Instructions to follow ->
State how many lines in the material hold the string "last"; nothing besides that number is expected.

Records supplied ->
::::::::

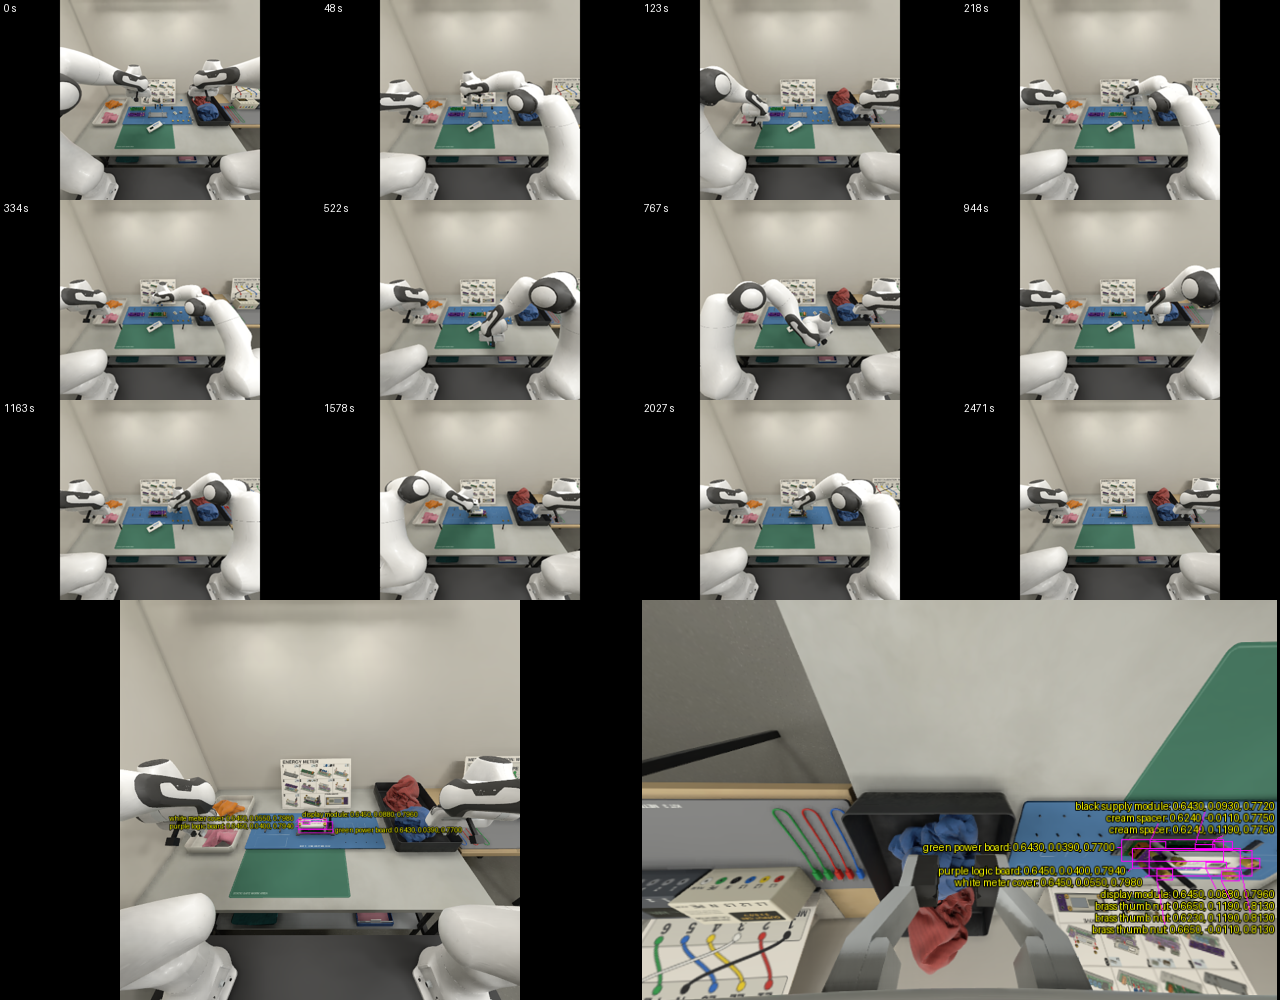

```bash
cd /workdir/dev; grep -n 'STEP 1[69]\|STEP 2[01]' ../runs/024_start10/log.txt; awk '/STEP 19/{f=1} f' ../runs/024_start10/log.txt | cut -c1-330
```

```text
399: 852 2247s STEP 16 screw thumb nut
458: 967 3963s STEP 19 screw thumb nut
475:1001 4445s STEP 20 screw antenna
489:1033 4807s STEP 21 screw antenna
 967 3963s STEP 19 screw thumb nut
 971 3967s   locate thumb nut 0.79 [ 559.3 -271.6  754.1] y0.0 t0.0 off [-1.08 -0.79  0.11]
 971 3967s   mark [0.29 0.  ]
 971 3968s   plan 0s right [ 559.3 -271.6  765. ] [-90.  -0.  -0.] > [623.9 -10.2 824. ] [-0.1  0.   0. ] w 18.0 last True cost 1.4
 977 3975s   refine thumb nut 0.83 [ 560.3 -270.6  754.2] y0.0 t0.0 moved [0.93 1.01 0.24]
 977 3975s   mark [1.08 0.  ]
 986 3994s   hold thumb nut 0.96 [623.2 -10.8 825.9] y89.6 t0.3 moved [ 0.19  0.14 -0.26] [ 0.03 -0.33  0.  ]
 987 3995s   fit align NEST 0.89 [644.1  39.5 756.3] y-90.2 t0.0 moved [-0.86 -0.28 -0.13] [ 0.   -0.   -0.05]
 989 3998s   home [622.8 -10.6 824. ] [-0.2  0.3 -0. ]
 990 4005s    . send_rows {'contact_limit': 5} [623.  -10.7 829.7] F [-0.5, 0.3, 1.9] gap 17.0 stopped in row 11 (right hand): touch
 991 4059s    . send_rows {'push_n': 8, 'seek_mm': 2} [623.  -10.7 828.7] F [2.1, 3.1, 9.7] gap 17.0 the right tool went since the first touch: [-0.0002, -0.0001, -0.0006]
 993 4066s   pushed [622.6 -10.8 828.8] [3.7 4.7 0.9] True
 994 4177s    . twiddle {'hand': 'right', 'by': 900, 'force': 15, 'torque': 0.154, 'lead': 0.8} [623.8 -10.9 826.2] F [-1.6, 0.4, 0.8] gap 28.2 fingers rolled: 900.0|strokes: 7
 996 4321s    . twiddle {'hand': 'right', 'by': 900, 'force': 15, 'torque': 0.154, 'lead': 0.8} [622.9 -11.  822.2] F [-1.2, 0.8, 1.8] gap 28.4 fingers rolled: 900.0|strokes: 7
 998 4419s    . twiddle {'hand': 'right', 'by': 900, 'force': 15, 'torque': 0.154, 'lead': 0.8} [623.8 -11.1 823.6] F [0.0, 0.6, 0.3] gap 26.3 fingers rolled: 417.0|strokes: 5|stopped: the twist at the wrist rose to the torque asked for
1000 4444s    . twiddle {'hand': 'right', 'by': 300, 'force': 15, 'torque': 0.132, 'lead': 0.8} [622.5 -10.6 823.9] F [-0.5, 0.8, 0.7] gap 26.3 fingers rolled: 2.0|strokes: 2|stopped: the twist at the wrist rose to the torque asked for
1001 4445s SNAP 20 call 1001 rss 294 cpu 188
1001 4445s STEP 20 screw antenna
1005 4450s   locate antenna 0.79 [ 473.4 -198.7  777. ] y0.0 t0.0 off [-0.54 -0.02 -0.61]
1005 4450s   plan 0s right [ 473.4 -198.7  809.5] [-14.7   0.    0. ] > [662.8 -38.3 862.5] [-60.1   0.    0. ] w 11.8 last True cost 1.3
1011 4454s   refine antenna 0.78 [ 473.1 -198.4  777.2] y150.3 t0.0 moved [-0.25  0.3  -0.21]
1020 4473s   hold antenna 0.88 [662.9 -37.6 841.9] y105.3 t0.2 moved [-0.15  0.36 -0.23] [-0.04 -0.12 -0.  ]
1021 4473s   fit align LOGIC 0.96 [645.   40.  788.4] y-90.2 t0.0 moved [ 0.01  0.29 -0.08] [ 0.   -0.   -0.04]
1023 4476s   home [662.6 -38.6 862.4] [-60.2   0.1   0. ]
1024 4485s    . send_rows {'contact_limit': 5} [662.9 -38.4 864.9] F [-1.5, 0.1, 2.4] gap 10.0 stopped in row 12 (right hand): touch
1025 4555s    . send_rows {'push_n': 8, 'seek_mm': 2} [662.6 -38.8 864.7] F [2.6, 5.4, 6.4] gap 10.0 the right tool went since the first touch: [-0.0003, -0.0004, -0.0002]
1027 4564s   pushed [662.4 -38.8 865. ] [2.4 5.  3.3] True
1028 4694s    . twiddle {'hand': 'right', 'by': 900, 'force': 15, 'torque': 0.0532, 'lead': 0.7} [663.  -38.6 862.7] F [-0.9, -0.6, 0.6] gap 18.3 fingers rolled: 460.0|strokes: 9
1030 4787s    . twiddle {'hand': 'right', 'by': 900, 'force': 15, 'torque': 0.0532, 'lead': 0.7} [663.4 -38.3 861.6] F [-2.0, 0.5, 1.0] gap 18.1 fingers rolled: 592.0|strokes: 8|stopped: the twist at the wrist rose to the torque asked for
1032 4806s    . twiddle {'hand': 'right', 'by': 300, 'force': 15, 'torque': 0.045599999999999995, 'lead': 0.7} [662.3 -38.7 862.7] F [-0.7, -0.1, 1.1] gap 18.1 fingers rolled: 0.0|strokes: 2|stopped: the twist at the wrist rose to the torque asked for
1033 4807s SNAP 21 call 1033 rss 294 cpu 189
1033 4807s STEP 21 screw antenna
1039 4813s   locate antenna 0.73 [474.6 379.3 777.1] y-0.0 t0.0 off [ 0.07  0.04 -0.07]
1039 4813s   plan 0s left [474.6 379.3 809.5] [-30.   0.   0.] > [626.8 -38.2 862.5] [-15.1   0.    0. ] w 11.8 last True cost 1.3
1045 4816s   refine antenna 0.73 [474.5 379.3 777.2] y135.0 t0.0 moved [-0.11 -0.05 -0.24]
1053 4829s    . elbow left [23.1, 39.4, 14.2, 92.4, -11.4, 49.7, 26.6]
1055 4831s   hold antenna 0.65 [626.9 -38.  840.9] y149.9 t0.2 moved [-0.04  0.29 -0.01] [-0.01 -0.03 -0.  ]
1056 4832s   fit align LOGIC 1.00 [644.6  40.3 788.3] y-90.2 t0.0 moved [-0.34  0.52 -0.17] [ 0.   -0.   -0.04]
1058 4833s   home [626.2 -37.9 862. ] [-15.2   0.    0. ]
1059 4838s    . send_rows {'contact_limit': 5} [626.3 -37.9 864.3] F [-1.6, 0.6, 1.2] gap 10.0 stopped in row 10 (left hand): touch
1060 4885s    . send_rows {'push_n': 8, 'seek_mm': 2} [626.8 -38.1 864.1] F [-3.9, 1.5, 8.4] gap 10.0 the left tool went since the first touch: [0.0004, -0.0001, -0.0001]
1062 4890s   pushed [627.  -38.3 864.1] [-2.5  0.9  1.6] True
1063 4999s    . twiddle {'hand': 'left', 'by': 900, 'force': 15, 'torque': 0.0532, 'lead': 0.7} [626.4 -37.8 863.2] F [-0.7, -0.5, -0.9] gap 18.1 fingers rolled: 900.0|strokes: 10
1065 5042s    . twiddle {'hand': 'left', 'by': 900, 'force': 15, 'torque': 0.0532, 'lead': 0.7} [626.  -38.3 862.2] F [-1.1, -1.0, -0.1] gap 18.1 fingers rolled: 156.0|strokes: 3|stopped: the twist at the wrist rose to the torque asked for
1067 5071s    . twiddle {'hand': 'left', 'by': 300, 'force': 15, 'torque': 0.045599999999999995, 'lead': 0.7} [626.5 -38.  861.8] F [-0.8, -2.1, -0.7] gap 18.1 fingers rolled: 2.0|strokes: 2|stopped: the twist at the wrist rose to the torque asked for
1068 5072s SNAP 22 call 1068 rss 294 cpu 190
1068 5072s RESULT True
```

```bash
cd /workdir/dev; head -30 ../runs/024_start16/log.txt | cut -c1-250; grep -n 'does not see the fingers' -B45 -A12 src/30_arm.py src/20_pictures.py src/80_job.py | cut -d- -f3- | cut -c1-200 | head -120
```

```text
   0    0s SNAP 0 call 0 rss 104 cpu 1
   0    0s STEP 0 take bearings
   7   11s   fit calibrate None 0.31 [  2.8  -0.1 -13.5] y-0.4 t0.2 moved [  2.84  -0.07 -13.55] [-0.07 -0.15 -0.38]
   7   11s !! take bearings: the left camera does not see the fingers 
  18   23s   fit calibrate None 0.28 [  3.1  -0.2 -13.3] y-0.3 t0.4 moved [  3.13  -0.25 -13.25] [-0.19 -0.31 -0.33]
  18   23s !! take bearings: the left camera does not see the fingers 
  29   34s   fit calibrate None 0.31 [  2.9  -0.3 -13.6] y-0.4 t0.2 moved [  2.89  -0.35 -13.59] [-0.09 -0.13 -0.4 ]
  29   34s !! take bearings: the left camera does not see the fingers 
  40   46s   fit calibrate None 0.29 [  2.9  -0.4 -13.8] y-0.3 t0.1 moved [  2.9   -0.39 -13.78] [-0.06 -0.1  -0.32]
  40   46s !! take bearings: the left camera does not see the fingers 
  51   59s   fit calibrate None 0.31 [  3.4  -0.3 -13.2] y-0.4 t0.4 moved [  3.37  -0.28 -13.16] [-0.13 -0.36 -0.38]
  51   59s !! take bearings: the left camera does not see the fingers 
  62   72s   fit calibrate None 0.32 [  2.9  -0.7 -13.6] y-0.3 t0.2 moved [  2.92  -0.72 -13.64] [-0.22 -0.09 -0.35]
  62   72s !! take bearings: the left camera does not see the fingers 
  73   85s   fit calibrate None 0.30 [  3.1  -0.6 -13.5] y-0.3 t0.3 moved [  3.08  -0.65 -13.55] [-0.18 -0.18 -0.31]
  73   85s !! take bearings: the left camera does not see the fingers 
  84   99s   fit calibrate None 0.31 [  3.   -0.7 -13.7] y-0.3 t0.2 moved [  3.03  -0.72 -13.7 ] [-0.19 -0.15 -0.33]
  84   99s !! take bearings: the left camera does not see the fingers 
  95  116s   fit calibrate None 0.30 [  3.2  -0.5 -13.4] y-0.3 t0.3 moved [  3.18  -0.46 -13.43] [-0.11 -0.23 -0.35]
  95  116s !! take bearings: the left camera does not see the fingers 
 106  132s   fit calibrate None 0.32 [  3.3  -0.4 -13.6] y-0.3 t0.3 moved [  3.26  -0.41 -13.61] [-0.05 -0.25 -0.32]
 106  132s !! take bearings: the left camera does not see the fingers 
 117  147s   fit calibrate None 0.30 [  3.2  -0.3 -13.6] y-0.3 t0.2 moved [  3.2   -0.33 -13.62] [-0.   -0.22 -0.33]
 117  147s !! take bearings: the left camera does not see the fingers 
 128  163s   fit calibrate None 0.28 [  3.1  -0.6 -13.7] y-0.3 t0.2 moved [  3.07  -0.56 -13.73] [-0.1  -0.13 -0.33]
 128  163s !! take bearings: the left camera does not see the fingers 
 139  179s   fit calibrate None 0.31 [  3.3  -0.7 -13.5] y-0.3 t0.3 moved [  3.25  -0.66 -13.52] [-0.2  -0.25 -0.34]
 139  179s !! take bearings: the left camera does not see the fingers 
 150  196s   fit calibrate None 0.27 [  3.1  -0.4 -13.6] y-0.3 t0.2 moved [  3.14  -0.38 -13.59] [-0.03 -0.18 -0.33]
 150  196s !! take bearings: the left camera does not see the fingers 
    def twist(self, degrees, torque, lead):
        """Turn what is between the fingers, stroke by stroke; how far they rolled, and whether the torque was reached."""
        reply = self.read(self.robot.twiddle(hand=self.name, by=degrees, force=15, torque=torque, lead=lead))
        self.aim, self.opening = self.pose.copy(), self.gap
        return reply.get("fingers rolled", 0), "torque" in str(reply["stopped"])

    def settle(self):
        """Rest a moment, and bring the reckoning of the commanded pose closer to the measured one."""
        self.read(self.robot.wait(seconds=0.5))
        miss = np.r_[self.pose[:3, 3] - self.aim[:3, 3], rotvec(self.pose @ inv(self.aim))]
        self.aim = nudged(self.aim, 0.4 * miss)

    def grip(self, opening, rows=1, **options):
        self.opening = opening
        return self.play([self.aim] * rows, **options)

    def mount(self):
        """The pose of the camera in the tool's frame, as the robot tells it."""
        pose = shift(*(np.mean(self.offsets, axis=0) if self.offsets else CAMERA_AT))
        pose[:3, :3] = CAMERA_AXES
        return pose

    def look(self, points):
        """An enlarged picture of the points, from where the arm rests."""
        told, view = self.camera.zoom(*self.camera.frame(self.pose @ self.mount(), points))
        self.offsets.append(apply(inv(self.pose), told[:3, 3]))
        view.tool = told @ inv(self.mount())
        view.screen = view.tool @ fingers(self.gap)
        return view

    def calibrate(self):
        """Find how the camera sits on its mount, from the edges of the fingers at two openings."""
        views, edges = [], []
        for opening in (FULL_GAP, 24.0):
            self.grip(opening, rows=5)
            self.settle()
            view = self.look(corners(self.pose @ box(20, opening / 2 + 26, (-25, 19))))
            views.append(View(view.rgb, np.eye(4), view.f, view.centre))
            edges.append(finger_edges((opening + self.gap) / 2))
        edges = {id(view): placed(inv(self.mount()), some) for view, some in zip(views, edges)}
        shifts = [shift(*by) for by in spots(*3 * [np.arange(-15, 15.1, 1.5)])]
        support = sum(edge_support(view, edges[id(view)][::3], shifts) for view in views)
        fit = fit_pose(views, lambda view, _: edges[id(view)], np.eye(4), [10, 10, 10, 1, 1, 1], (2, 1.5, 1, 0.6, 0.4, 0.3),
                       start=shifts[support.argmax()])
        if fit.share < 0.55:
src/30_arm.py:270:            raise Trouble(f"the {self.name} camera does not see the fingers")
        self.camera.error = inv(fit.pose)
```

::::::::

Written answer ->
3